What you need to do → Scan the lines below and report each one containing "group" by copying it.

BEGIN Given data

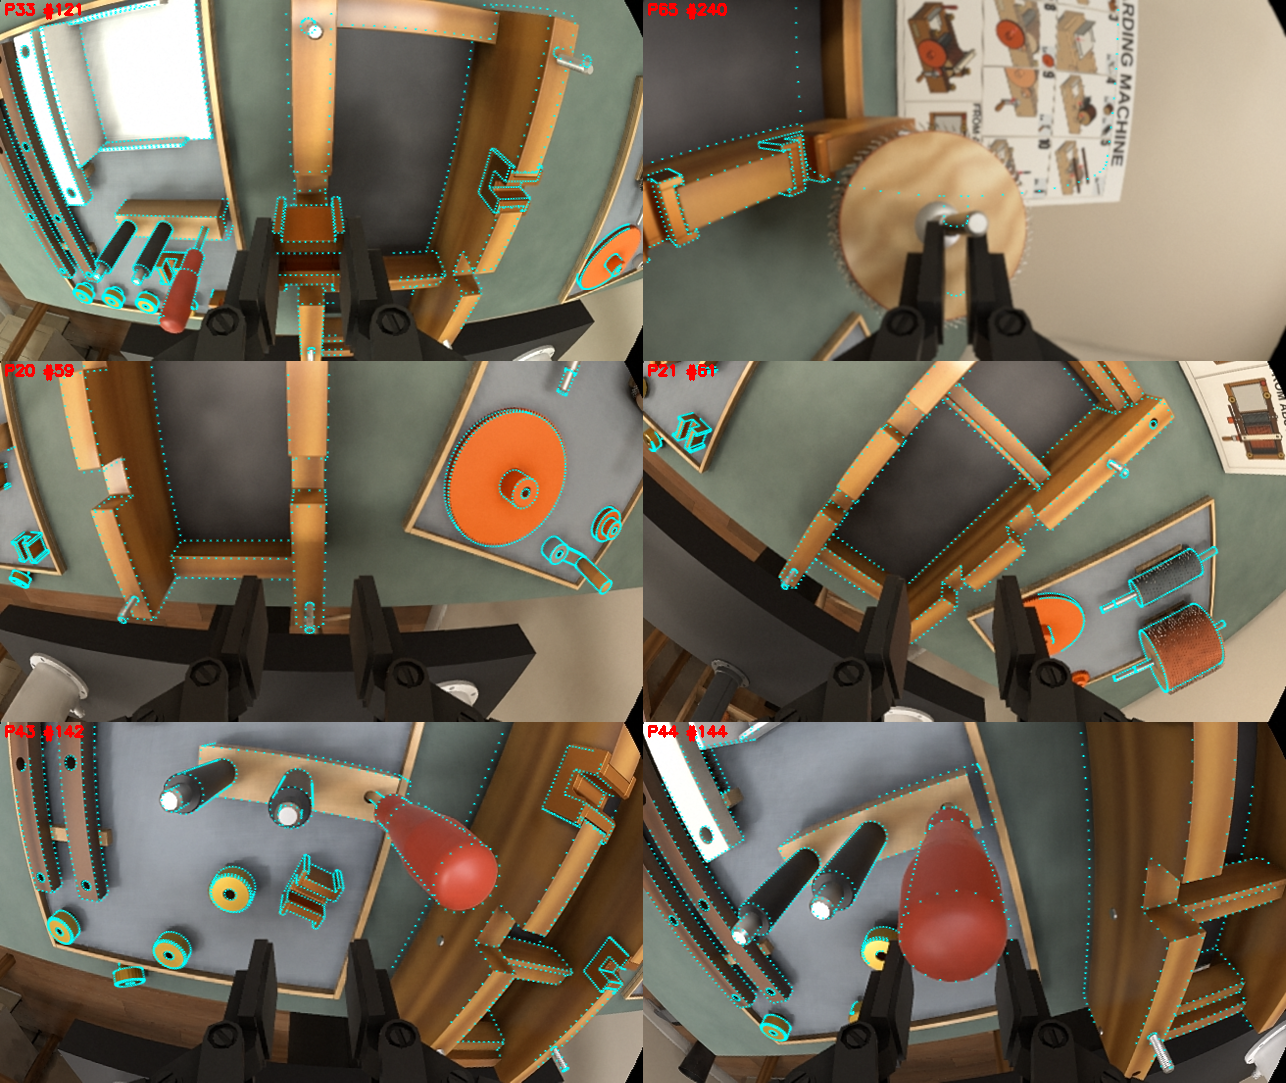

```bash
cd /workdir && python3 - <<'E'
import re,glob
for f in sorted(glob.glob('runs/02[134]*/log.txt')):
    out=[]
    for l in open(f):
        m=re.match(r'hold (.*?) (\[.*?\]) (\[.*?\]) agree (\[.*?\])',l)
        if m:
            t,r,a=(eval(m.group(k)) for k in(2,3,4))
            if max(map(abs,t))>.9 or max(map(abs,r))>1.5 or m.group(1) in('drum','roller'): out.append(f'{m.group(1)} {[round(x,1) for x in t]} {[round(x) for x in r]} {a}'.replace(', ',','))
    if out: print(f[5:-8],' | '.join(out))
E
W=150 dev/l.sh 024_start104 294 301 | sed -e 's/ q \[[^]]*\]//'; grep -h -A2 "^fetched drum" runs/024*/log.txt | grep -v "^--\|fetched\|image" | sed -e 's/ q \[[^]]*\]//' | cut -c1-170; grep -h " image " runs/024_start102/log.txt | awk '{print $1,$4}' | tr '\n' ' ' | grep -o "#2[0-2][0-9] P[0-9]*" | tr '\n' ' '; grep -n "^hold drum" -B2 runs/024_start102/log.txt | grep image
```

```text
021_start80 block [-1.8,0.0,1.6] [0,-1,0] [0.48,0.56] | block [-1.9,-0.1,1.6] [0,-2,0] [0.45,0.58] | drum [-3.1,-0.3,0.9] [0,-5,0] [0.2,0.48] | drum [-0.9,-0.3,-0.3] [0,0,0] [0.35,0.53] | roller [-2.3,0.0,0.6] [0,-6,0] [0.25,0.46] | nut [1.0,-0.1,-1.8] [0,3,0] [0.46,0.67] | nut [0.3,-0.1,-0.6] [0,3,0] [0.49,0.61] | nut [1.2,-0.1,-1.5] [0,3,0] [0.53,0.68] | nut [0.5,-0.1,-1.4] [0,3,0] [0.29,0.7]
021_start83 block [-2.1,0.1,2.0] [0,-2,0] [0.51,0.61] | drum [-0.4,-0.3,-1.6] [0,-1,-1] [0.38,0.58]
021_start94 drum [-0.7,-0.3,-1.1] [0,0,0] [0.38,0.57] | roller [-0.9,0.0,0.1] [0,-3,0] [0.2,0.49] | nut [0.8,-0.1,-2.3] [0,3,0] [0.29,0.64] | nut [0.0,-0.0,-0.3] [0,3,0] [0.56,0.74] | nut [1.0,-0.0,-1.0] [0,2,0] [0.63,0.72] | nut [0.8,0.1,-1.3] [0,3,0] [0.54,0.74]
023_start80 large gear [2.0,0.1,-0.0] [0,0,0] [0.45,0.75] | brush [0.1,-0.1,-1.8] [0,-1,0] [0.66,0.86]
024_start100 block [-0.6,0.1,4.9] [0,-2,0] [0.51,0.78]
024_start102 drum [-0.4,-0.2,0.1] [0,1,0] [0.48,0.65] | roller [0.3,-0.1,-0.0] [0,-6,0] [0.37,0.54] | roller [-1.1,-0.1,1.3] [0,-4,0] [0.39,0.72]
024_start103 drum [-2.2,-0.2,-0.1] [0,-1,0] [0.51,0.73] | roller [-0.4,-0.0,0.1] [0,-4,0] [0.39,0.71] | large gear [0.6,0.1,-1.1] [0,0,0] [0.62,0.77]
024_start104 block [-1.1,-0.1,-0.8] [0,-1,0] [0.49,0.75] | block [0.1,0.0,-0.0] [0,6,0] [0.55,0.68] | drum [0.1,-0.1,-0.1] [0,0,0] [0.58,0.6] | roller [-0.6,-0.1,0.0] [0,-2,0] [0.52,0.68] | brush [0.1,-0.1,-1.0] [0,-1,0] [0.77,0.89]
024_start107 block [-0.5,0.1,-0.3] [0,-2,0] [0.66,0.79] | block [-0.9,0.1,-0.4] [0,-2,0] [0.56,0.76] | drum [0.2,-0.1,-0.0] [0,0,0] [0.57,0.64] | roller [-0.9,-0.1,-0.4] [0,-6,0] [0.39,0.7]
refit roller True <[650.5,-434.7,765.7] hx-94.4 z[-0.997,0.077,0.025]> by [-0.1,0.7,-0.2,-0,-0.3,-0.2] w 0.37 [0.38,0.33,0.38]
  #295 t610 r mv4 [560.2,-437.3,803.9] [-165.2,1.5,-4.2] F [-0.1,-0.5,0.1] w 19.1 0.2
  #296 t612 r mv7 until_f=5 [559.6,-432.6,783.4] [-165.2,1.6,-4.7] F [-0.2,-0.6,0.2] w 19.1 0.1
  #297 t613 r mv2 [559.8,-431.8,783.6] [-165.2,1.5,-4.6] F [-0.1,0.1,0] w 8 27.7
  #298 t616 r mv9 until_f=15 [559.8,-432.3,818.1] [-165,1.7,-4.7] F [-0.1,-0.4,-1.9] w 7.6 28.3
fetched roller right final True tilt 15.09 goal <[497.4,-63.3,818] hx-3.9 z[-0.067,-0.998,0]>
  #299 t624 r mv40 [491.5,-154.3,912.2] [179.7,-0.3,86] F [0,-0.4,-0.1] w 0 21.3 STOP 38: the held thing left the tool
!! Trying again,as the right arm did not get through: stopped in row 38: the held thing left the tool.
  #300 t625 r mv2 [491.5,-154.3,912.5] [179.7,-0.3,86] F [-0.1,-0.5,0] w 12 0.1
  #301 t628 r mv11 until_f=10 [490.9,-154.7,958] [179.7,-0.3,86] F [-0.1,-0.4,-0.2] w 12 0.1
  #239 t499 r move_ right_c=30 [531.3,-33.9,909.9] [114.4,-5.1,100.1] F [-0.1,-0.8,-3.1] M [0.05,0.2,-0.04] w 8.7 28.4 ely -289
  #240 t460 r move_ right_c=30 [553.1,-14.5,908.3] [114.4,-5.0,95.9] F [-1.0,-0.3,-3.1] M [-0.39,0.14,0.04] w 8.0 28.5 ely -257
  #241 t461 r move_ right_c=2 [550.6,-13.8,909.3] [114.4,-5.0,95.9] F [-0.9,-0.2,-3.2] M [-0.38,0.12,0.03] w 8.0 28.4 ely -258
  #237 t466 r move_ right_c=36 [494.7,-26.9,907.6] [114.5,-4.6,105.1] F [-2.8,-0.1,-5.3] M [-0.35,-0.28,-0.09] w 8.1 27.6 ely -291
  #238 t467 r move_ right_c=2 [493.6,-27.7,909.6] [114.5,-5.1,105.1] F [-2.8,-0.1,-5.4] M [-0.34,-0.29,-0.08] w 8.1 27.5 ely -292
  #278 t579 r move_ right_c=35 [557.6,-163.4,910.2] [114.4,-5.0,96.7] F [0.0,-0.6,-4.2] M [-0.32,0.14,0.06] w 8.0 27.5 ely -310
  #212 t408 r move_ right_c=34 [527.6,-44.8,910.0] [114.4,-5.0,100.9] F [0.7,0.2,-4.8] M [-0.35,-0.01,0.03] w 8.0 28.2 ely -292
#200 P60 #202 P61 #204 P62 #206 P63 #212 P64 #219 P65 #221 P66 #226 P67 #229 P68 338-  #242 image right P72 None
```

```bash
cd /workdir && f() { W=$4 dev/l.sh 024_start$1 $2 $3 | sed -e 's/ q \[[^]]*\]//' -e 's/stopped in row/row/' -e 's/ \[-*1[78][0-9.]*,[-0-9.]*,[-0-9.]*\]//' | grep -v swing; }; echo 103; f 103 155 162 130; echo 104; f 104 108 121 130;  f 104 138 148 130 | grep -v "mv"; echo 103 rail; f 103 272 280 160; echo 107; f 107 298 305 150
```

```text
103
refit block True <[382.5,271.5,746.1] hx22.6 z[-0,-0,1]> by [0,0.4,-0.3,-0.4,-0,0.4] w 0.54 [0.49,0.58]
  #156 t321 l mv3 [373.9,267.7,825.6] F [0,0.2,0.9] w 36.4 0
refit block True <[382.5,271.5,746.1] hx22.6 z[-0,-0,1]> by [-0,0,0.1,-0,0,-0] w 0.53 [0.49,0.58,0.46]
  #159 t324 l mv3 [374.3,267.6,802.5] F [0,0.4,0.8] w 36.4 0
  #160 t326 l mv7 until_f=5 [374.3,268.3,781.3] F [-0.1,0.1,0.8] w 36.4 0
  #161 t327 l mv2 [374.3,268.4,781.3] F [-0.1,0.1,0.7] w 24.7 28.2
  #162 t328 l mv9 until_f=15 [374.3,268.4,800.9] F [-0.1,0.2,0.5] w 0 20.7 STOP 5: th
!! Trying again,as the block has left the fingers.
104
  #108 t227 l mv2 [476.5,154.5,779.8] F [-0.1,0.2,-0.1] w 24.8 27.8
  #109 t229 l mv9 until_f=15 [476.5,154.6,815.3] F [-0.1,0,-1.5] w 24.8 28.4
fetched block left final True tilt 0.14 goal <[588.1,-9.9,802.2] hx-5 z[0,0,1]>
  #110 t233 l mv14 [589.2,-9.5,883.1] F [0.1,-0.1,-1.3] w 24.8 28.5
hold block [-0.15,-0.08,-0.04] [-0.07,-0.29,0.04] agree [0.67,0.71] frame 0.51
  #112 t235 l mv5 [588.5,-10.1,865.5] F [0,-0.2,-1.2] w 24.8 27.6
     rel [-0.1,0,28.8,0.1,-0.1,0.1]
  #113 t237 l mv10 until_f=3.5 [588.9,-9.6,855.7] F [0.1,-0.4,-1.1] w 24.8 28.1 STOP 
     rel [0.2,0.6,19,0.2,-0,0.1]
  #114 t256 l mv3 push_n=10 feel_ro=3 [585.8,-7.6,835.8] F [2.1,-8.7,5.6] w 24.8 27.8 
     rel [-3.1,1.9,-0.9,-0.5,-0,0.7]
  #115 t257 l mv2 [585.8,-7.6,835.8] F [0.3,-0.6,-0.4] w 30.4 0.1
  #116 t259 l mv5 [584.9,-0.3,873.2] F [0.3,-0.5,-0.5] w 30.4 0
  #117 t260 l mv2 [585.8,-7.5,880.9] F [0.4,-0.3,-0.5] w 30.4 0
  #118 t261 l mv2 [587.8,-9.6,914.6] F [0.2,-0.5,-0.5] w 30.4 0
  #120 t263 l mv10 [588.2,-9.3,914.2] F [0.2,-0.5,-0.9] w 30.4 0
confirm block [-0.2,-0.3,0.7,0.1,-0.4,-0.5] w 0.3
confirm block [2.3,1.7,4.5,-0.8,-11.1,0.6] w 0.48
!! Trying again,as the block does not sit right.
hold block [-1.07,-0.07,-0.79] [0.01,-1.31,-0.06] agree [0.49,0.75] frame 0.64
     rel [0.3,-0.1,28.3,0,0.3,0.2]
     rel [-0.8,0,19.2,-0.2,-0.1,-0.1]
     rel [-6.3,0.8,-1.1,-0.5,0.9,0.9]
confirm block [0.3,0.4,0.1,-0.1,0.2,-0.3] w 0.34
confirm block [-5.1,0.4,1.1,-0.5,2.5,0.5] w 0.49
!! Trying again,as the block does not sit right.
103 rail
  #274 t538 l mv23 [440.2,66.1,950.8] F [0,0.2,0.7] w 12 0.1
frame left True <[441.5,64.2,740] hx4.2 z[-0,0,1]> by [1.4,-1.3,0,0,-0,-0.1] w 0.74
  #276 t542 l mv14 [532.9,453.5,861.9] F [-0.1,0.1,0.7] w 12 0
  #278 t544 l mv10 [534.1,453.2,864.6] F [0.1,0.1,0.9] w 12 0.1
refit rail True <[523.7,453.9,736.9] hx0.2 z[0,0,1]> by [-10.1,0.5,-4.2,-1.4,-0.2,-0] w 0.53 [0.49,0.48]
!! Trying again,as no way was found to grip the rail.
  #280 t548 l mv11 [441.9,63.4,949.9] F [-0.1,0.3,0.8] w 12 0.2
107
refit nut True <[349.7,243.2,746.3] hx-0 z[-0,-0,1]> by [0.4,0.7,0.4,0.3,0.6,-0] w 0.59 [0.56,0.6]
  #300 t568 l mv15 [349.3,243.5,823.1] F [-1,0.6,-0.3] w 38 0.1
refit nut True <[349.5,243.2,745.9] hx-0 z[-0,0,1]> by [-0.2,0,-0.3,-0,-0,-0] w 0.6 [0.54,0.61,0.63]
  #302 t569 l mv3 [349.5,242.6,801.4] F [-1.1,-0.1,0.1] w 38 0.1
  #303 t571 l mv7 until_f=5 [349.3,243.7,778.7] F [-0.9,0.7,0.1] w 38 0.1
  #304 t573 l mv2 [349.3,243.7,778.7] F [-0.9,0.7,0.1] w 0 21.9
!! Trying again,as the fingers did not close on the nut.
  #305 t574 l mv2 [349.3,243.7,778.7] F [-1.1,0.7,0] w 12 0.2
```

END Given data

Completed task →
            t,r,a=(eval(m.group(k)) for k in(2,3,4))
            if max(map(abs,t))>.9 or max(map(abs,r))>1.5 or m.group(1) in('drum','roller'): out.append(f'{m.group(1)} {[round(x,1) for x in t]} {[round(x) for x in r]} {a}'.replace(', ',','))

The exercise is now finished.